Employment Discrimination – Spring 2016 – Veena Dubal – Zimmer 8th Edition
1.   Overview of anti-disc. laws and theories of equality.
A.      Federal Statutes Designed to Limit Workplace Disc.
                     i.            Title VII OF THE CIVIL RIGHTS act of 1964. (All races, including white)
                   ii.            Family and Medical Leave Act
                 iii.            Age Discrimination in Employment act of 1967: Doesn’t protect everyone, only meant to protect older workers from discrimination. (Different from title 7)
                 iv.            Americans with Disabilities Act 1990.
                   v.            CIVIL WAR RECONSTRUCTION STATUTE = 42 U.S.C. §1981: Equal protection under the law for all citizens. (All races, including white).
B.      Statutory interpretation: Understand how laws are interpreted and by whom.
                     i.            Relevant sources of Statutory Interpretation
                   ii.            How legislative, judicial, and administrative interpretations of federal employment discrimination law work together.
C.       First Day Readings
                     i.            Krieger: Content of our categories.
1.       Case of Salvadorian man who was treated differently than those of a different race. The employer stated he harbored no ill will and insisted that he was not racist, however the π was sure that his actions were motivated by race.

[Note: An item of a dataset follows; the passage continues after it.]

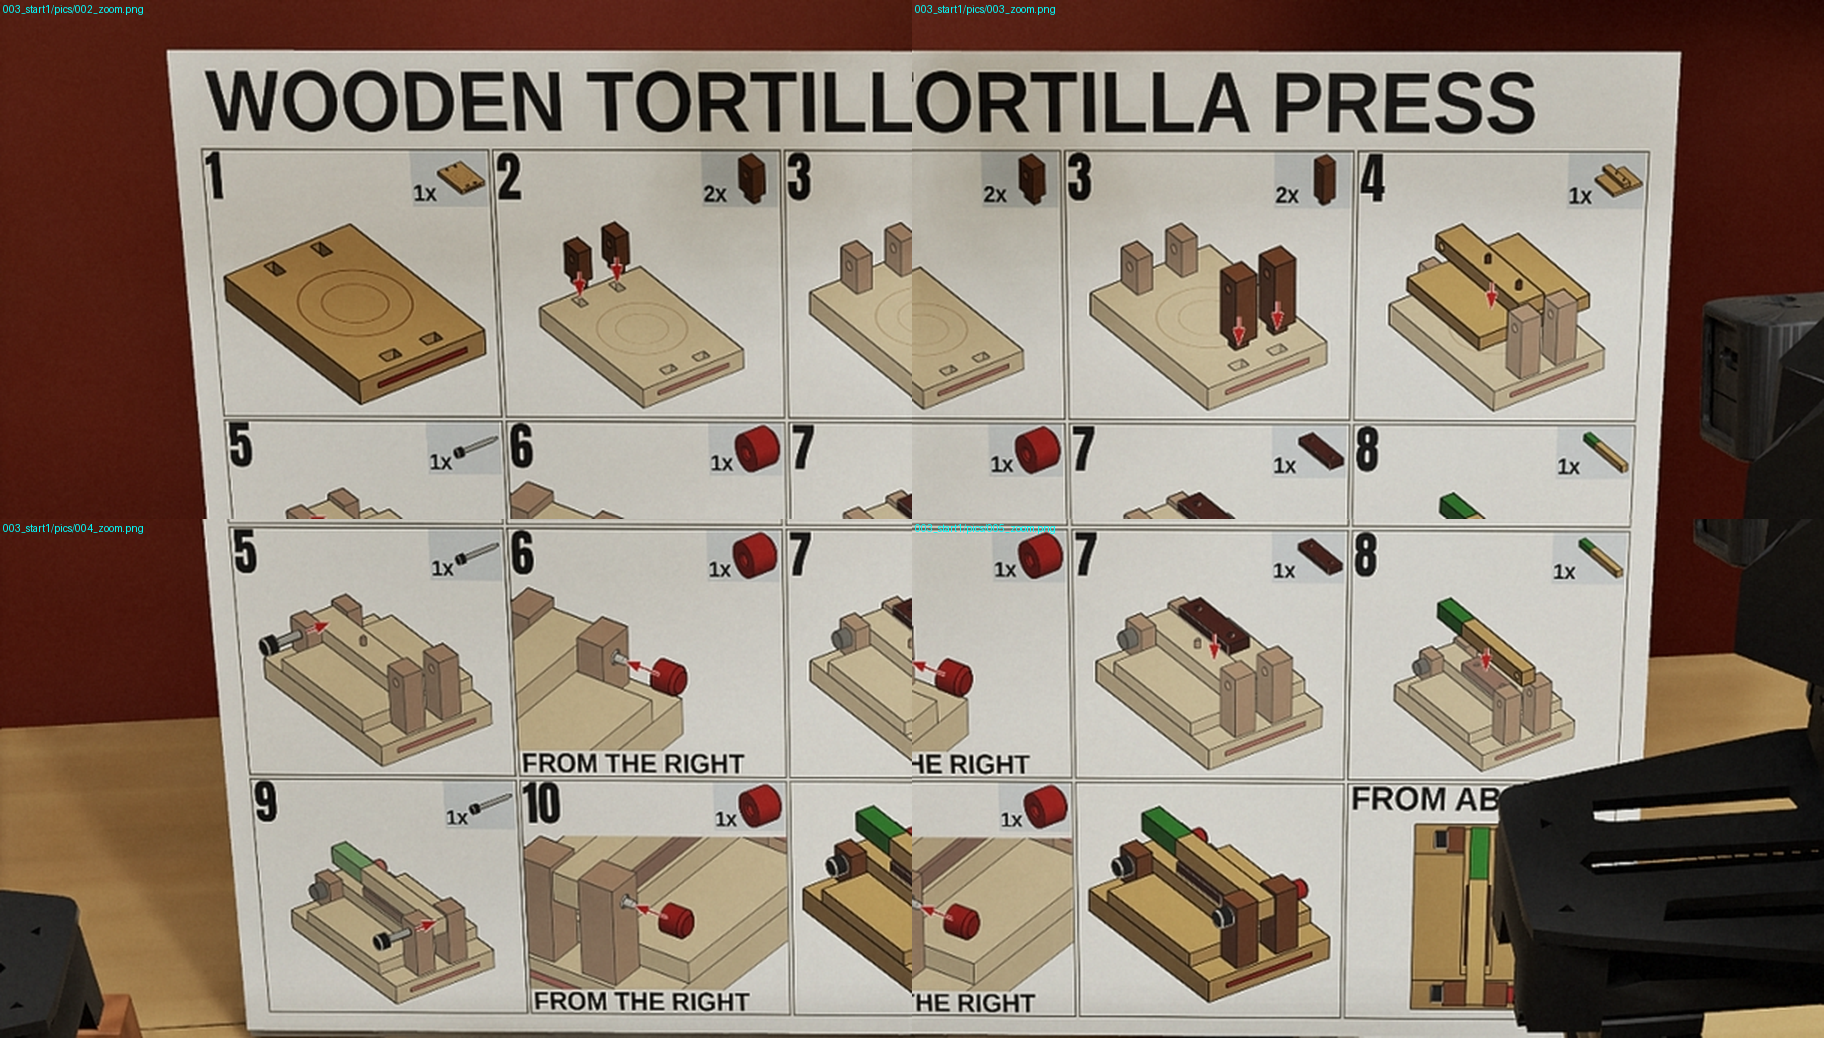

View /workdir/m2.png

a.       Disperate Treatement analysis is based on the assumption that people are motivated because of the race of another. She questioned if discrimination manifests itself as intent or motive, or more just about assumptions we all have about certain types of people. Unconscious Bias.
                                     i.        She suggests that a large number of biased employment decisions result not from discriminatory motivation, as current legal models presume, but from a variety of unintentional categorization-related judgment errors characterizing normal human cognitive functioning. Because of the lack of fit between the present disparate treatment model and the phenomenon it purports to represent, courts and litigants are presented with a confusing array of increasingly ill-defined and questionably premised analytical paradigms. Worse, as currently constructed, it may be exacerbating intergroup tensions and inflating both social and financial adjudication costs.
                   ii.            Sturm: Second Generation Employment Disc:
1.       First generation employement Disc = hiring practices. Exclusion, segregation of job opportunities and open stereotyping. Dominant majority vs. women and people of color. It was deliberate and open.
a.       First generation discrimination has easy solutions. You set up rules and back pay to avoid further disc and apologize for already occurred disc. BUT DID NOT SOLVE INTRA-ORGANIZATIONAL DISC.
2.       Second Gen = Subtle, interactive, and structural bias. Exclusion of non dominant groups, horizontal harassment. Unprofessional vs. Discriminatory and it depends on the context.
a.       Unequal outcomes from unequal treatements, and is often solved through regulations and HR depts.
b.       Rules can’t cover all types so it’s hard for 2nd generation disc to be solved because internal regulation is often not enough. Also, business have an incentive not to collect info because it could be damning to them in a court case.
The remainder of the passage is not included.